Le premier tome, sous-titré Des pratiques aux théories, se concentre sur les modèles de développement régional et de gouvernance. Quant au second, sous-titré Des pratiques aux paradigmes, il porte sur les systèmes régionaux et les dynamiques d’innovation.

Dans un texte rédigé après la colloque (pp. 347-406) et qui sert de postface au premier tome, Danielle Lafontaine, après avoir exposé les modèles théoriques de développement, s’interroge sur la nouveauté du paradigme émergent de développement territorial, dont elle dégage les courants, concepts, objectifs, indicateurs et indices de mesure et de résultats. Fort utile sur le plan épistémologique, cette analyse pose les « jalons pour un projet de recherche internationale comparative ».

De son côté, Bruno Jean expose dans la postface du second tome (pp. 281-295) le projet du CRDT dont il est le directeur scientifique. L’objectif, ambitieux mais légitime, consiste à « repousser les frontières de la connaissance sur le développement territorial ».

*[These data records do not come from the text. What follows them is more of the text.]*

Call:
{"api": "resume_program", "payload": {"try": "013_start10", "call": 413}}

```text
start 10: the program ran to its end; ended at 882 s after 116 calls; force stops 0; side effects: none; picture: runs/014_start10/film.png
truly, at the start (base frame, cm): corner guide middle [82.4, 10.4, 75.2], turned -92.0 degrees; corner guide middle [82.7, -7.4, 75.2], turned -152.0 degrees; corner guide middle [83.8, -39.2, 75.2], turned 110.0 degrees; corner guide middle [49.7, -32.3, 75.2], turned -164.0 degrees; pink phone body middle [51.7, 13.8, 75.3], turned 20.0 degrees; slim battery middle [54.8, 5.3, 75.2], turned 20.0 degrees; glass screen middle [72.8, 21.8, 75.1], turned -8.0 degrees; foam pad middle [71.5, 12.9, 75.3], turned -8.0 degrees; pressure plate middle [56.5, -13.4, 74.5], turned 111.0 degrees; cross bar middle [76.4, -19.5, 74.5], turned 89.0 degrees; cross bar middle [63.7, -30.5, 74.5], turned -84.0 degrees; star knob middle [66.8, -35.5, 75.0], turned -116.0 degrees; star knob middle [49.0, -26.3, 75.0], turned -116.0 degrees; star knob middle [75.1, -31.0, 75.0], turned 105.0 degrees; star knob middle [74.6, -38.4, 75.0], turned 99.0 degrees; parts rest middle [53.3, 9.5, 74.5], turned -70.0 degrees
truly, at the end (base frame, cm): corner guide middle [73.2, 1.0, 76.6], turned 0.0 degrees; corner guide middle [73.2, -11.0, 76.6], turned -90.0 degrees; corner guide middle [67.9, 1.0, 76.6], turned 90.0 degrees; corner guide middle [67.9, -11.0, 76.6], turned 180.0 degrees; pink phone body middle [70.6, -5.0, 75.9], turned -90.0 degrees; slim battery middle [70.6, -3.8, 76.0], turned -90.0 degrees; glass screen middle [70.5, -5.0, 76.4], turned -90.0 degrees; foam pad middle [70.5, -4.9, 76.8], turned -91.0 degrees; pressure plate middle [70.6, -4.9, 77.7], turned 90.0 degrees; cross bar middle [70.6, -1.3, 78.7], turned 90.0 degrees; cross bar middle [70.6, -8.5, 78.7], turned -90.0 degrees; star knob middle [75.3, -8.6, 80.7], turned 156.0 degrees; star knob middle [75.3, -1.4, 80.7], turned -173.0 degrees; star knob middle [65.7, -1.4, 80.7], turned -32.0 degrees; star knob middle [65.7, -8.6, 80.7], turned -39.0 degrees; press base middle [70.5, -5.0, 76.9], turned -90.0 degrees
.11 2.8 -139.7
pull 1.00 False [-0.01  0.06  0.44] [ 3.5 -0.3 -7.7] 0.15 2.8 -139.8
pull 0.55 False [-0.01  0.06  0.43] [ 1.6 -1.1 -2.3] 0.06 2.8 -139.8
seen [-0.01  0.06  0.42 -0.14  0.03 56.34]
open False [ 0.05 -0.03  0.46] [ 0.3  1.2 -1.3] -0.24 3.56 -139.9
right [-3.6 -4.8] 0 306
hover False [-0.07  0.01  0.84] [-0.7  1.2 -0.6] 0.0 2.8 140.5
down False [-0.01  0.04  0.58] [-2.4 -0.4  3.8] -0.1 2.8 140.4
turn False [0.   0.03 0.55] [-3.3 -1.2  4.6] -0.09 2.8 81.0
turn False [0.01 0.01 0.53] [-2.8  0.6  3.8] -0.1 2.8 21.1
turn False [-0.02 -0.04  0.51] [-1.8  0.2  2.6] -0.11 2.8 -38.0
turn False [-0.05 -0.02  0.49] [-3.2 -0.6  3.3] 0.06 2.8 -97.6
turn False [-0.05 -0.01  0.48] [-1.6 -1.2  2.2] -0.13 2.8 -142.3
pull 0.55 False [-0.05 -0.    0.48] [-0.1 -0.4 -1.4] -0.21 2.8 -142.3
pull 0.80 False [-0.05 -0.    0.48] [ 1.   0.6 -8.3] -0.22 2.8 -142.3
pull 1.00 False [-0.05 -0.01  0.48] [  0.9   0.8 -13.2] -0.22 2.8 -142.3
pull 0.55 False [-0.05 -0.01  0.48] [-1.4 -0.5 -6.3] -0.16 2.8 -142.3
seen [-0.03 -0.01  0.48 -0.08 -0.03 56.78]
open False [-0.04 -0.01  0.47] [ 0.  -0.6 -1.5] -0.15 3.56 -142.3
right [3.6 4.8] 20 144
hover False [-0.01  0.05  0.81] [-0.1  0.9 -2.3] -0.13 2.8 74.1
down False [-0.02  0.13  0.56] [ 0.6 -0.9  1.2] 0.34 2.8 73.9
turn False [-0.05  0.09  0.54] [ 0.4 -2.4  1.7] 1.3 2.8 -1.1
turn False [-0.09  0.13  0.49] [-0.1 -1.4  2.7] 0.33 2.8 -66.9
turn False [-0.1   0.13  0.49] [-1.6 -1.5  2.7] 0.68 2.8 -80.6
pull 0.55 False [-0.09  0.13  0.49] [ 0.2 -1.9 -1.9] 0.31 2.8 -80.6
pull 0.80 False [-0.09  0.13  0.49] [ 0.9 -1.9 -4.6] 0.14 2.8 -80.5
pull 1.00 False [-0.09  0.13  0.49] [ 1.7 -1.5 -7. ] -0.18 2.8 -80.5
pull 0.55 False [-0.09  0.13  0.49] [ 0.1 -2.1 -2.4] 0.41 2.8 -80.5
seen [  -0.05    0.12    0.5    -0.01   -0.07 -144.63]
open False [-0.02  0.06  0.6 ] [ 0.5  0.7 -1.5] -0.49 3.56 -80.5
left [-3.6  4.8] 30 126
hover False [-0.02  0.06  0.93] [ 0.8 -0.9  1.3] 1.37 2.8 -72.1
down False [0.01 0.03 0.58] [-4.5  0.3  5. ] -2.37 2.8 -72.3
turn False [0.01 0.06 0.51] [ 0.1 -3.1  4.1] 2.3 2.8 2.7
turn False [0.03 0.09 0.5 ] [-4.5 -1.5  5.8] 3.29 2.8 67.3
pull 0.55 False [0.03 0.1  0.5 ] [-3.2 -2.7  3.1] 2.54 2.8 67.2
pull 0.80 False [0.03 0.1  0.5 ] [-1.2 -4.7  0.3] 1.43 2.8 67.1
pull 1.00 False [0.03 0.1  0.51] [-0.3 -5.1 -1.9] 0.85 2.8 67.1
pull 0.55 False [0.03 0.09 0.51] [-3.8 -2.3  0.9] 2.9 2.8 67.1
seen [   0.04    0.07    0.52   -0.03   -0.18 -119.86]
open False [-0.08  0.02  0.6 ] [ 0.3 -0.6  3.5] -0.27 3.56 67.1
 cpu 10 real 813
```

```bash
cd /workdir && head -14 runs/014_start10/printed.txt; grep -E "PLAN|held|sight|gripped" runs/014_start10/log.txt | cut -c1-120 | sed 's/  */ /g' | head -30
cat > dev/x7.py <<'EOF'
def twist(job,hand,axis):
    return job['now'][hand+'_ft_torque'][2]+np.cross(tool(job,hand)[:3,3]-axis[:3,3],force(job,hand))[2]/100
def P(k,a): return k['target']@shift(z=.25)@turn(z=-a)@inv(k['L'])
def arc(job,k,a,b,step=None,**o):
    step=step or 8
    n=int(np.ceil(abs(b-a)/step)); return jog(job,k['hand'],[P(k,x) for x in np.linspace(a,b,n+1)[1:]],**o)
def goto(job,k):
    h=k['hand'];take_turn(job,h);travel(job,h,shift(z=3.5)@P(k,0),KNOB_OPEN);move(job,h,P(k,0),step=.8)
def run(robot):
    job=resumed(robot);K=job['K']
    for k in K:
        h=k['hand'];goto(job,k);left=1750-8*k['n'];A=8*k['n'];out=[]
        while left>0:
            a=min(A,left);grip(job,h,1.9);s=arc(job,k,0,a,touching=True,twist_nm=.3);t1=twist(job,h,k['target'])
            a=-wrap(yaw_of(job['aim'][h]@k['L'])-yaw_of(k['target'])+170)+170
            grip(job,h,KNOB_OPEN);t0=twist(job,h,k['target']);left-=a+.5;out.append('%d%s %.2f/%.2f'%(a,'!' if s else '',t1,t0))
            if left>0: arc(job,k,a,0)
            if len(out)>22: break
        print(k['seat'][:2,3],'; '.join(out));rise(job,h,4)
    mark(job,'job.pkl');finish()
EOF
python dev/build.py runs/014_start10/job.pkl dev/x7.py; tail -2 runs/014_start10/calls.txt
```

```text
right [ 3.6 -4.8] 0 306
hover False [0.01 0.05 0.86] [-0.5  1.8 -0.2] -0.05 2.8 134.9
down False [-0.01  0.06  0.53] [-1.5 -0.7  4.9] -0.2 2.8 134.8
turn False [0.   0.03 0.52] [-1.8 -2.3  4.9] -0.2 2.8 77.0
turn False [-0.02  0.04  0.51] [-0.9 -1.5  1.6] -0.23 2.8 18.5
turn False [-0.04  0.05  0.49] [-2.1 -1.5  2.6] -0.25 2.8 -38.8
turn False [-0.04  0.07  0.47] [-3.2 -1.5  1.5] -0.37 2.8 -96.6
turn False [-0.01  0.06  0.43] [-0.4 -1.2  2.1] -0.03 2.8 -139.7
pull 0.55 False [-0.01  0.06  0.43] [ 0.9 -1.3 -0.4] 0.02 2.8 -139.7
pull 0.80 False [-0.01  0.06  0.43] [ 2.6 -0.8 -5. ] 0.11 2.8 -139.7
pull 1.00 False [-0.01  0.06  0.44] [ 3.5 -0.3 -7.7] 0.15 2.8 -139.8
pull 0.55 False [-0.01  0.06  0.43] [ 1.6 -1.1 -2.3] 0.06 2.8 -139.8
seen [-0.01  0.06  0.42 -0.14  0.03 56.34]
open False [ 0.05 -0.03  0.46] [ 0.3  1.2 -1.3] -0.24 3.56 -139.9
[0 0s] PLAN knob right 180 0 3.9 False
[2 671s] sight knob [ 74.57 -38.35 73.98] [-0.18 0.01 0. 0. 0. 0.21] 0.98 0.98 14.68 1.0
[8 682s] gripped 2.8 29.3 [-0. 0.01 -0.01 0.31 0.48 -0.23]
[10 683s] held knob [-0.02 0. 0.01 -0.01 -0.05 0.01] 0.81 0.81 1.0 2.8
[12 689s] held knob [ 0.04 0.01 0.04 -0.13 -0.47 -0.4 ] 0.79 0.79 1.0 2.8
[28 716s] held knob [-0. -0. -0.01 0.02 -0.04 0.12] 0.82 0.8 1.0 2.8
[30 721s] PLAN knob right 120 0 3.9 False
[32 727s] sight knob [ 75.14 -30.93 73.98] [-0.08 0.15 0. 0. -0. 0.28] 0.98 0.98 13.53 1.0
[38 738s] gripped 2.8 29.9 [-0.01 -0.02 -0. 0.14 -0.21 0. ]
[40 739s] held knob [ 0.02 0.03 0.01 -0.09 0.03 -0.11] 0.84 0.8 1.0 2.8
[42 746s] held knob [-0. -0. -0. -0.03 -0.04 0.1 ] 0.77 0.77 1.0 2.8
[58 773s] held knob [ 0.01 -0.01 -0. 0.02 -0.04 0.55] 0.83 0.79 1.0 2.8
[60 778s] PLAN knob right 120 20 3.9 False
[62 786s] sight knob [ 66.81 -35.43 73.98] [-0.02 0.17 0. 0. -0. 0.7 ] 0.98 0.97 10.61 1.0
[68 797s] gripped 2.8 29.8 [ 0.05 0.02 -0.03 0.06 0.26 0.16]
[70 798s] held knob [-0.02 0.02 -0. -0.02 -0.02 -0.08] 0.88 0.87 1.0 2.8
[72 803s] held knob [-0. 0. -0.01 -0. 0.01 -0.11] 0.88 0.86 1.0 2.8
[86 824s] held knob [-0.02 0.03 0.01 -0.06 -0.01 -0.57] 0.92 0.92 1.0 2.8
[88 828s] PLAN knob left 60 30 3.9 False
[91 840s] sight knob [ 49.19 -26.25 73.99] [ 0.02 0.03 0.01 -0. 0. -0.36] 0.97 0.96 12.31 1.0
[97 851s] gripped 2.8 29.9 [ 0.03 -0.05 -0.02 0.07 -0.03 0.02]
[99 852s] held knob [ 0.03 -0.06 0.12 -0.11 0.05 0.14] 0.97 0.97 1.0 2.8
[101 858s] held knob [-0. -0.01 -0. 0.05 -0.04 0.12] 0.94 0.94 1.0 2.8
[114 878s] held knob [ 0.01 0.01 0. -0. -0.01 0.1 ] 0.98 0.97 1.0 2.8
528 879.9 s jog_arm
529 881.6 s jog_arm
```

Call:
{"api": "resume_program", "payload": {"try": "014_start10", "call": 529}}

L’espace manque ici pour souligner l’originalité et l’intérêt de plusieurs chapitres de l’ouvrage. On y trouve tout le vocabulaire nouveau : développement local, autodéveloppement, développement territorial solidaire, développement durable, etc. Dans le contexte actuel de la mondialisation et de la communication instantanée, la théorie universelle du développement est toujours à la recherche d’un paradigme consensuel. Quant à la région, notion fourre-tout et depuis longtemps galvaudée, elle se prête à tous les artifices du découpage et, lorsqu’il s’agit de développement, plusieurs préfèrent le qualifier de local ou territorial plutôt que régional.

Territoires et fonctions, grâce à l’initiative d’un groupe d’universitaires, surtout rimouskois, sera pendant plusieurs années un ouvrage de base pour la réflexion sur le développement et la gouvernance, tant par l’arrière-plan historique et méthodologique sur lequel il s’appuie que par les perspectives sur lesquelles il débouche. Dommage qu’il soit assez pauvrement édité et qu’il renferme de trop nombreuses coquilles. Dommage aussi qu’on n’ait pas révisé et corrigé la prose de quelques auteurs. Dommage, enfin, que Fernand Dumont et Yves Martin, fondateurs de ce qu’on appelle l’École de Laval et à qui d’ailleurs l’ouvrage est dédicacé, soient plusieurs fois mal cités à travers les deux tomes. Leur important ouvrage sur Saint-Jérôme, publié en 1963, comporte en effet dans son titre « structures sociales régionales » (nous soulignons sociales). Quant au sous-titre, il faut lire : Étude sociologique de la région de Saint-Jérôme et non pas Le Cas de Saint-Jérôme (p. 391). À l’époque, faut-il le rappeler, les études de sociologie religieuse étaient aussi populaires que les études régionales.